Imagine a guy is mining a second blockchain since block 2
Now imagine he manages to make it longer (by mining or by finding a flaw in the mining process) that the one we currently see and he releases it
Result: all transactions are reverted and the only one to have any bitcoins since block 2 is him
By adding a checkpoint at block n, you force your client to refuse chains if the hash for their block n is not the one of the checkpoint, so the guy can't revert the blocks older than n
Best imaginary explanation, then it would make sense to have a dynamic callback filling this checkpoints automatically by a consentual wallet analysis?

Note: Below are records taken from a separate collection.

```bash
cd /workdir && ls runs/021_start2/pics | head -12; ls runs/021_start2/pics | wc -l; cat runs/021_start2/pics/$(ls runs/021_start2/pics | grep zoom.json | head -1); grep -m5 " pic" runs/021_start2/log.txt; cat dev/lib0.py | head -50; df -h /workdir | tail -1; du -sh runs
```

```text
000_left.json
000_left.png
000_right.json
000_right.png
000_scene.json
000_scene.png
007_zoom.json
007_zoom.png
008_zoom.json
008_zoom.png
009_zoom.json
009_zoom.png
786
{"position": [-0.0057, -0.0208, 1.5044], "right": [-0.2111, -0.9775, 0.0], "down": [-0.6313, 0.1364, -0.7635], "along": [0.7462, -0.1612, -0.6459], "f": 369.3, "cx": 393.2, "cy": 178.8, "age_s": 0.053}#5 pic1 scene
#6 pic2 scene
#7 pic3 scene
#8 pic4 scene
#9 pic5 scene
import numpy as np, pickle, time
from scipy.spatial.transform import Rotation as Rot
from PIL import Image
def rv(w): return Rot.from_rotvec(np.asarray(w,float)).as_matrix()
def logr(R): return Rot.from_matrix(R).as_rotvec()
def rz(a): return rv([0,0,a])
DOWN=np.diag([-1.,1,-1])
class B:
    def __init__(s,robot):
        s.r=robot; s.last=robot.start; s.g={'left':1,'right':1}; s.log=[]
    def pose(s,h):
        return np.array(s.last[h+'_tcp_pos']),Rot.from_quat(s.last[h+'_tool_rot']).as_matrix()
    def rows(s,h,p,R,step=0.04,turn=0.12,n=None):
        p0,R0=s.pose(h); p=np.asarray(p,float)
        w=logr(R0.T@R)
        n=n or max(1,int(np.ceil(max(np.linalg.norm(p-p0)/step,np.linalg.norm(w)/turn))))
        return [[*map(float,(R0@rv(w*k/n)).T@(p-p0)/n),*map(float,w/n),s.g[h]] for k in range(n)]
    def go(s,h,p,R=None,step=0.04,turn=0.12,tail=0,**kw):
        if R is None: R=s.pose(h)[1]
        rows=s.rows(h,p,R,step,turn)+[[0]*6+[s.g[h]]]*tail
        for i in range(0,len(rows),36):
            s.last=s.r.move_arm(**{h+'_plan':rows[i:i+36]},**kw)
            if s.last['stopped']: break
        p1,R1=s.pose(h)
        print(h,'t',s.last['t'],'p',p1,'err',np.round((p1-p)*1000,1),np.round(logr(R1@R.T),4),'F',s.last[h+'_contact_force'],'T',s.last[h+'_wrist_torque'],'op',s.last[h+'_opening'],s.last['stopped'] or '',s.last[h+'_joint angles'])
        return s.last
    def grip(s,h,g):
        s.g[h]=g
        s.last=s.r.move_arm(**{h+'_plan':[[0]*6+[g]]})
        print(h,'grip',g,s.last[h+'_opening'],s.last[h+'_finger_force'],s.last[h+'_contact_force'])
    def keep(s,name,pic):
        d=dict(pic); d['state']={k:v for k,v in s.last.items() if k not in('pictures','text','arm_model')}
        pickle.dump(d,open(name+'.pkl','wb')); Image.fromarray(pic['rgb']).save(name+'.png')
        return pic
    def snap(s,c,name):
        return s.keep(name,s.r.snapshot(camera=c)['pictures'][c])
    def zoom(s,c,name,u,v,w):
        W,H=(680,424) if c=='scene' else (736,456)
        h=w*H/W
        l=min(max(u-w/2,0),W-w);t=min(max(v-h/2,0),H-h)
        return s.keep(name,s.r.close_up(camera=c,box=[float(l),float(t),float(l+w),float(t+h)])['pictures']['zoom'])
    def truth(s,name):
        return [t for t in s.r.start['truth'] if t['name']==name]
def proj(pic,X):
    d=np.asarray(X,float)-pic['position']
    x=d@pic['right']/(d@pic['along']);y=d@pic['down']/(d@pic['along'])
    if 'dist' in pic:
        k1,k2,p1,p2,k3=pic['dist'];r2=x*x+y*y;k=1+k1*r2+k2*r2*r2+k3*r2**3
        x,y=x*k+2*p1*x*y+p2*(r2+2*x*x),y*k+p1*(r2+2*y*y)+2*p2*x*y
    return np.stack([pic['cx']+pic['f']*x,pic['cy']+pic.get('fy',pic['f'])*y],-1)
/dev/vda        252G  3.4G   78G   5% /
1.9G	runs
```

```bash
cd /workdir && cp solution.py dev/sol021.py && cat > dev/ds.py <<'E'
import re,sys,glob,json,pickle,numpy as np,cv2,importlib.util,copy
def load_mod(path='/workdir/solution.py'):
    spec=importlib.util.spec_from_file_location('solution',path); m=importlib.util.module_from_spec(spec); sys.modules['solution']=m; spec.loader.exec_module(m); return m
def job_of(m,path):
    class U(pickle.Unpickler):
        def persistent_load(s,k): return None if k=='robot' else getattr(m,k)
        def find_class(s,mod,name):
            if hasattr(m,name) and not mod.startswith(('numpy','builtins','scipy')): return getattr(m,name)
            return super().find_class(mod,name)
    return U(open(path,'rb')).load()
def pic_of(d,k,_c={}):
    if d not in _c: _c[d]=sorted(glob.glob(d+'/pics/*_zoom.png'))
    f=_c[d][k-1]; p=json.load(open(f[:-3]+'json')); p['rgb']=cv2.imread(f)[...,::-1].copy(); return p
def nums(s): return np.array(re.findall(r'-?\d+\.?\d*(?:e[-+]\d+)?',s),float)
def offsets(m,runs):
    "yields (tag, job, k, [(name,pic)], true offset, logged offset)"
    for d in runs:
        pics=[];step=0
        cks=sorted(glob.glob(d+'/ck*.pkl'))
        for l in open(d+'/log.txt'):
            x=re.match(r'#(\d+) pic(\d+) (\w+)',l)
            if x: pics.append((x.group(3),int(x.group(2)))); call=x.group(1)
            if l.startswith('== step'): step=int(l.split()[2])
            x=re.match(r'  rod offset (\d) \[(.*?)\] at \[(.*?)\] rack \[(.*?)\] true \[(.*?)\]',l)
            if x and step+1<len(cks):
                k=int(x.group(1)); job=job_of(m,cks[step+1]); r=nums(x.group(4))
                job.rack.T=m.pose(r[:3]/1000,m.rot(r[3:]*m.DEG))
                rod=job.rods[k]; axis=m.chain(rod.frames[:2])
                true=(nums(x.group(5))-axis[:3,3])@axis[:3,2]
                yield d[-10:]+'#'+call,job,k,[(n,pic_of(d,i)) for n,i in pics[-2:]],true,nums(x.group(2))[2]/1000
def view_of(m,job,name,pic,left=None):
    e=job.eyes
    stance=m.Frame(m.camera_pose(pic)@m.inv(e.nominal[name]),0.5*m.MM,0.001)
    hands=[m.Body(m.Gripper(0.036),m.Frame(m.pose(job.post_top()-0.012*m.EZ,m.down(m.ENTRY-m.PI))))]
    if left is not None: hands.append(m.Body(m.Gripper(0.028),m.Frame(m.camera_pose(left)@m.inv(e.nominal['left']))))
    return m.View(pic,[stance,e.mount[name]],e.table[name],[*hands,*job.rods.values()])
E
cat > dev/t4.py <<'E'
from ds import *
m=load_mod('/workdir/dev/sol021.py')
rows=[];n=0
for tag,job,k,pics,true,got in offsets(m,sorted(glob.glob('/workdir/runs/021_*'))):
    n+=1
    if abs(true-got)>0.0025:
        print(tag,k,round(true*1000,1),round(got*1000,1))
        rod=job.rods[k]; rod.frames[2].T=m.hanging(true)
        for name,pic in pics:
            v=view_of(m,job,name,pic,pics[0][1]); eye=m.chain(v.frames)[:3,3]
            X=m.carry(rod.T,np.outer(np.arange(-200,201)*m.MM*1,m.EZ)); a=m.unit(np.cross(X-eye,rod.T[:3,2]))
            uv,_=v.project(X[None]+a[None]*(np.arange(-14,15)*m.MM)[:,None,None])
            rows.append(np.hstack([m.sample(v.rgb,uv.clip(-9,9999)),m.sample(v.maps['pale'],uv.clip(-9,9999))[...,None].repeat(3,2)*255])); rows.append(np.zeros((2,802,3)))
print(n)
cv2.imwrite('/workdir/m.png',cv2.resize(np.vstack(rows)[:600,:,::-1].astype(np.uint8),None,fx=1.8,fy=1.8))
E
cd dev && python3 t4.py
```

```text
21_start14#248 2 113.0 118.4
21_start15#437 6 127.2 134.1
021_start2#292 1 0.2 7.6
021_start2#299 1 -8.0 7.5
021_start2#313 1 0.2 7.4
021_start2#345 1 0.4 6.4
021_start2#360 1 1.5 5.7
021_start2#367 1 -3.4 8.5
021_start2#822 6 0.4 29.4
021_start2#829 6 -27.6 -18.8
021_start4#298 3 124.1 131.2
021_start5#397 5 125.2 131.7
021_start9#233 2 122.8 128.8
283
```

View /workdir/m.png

There must be a way of having all the wallets posting/confirming same "N" from time to time, or block to block (every 1500 blocks for eg?)

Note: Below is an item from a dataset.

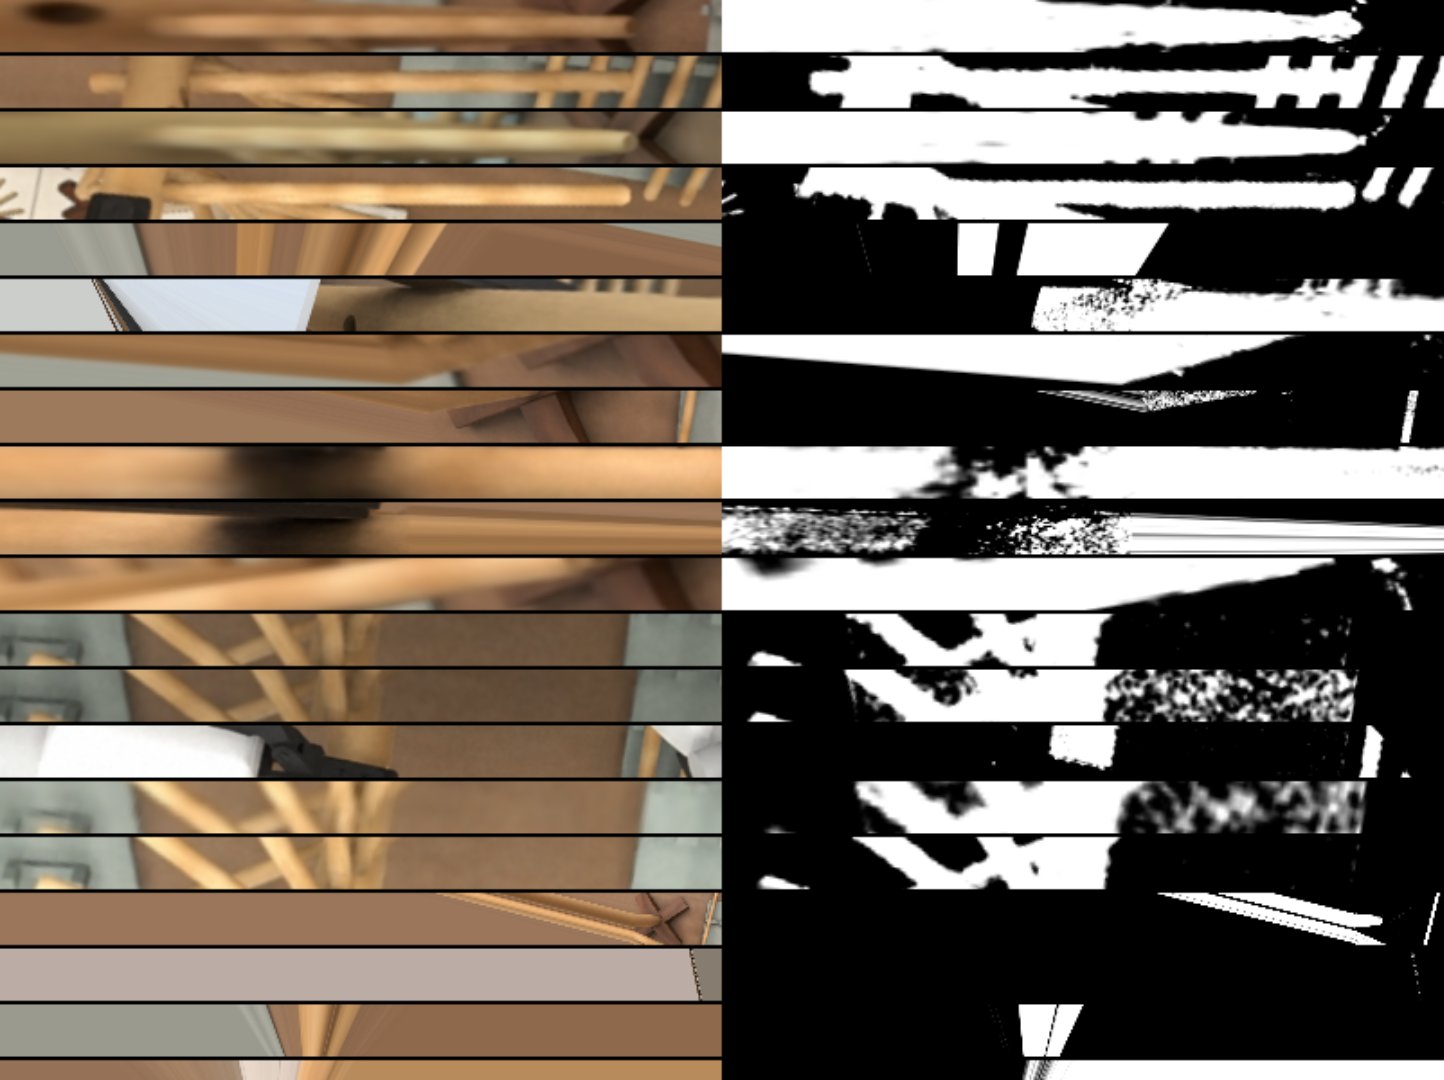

A second benefit is that you can skip signature verification. Checking that every transaction is signed properly is the major CPU load for downloading the blockchain.
The reference client still checks each block to make sure no double spends happened and that the minting rewards were valid, but it doesn't check that the transactions were properly signed.

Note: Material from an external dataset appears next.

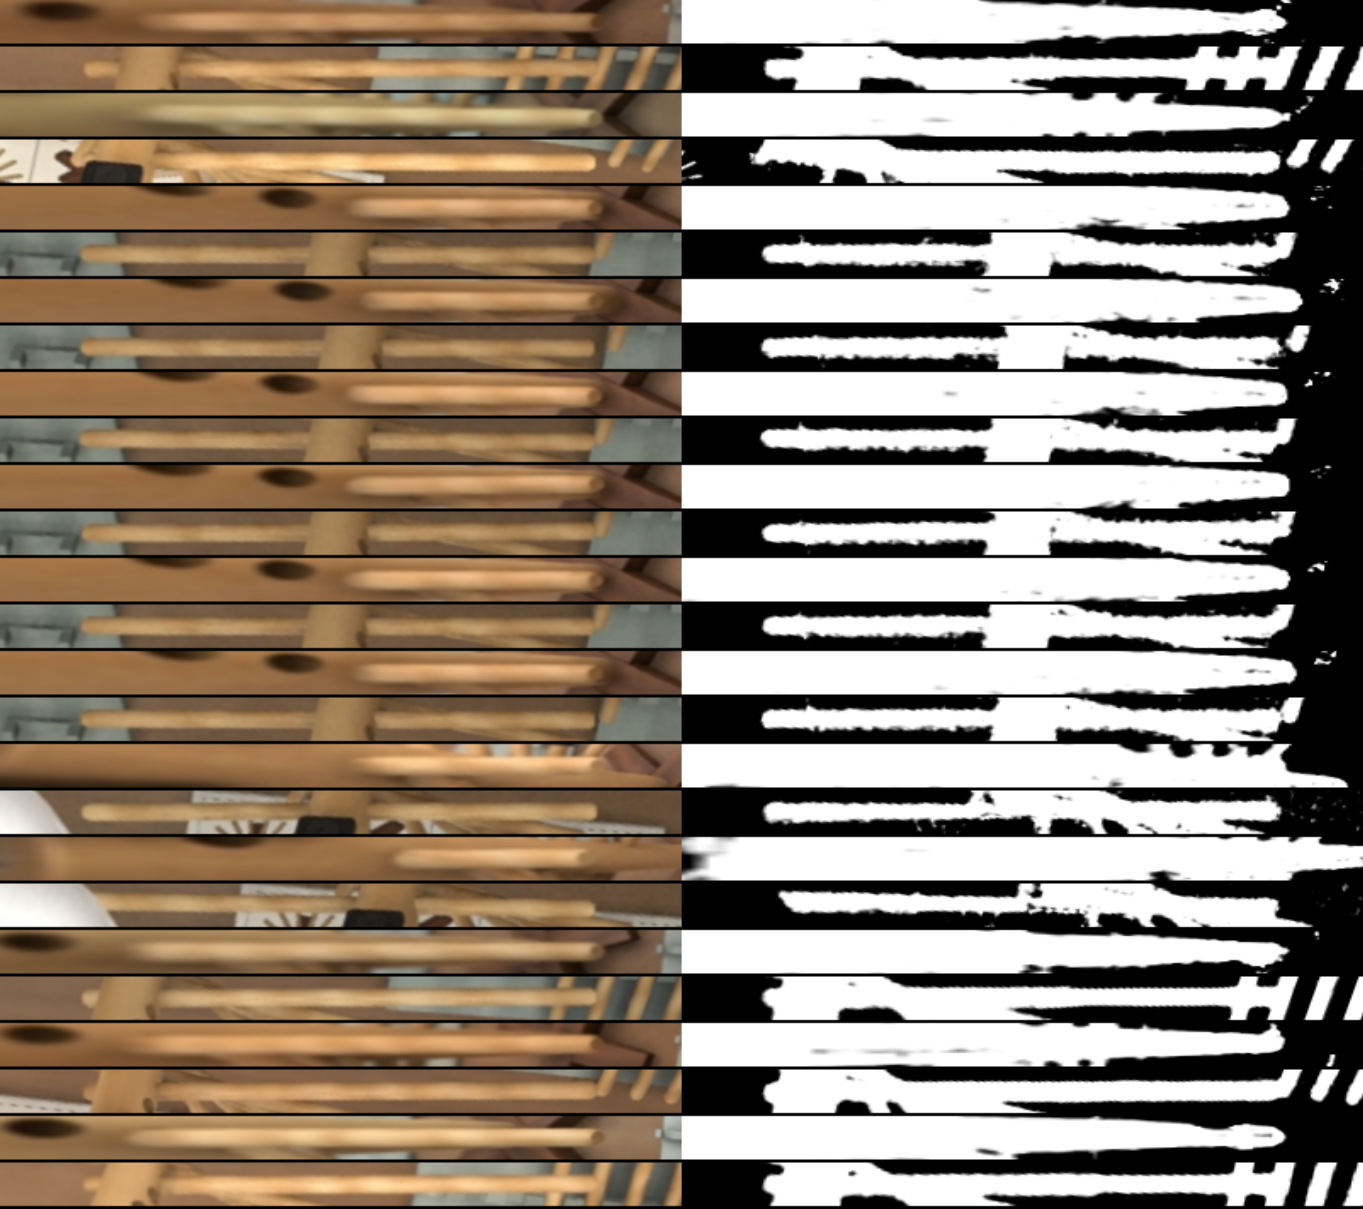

Once it hits the last check-pointed block, then signature verification is switched on. This speeds up downloading the chain. It turned out that CPU load when checking the signatures was the bottleneck. Even though the chain is many GB long, network speeds were fast enough so that the CPU was the bottleneck.
The older your checkpoint is, the more signatures you have to check "manually".
It is possible to turn off checkpoints, if you want to fully verify the chain yourself. I don't know if they have a way to keep checkpoints but still check all signatures anyway.
Great, so this means we can setup new transaction fee's just by defining a checkpoint on the new TX block?
Lovely, thank you both for the light...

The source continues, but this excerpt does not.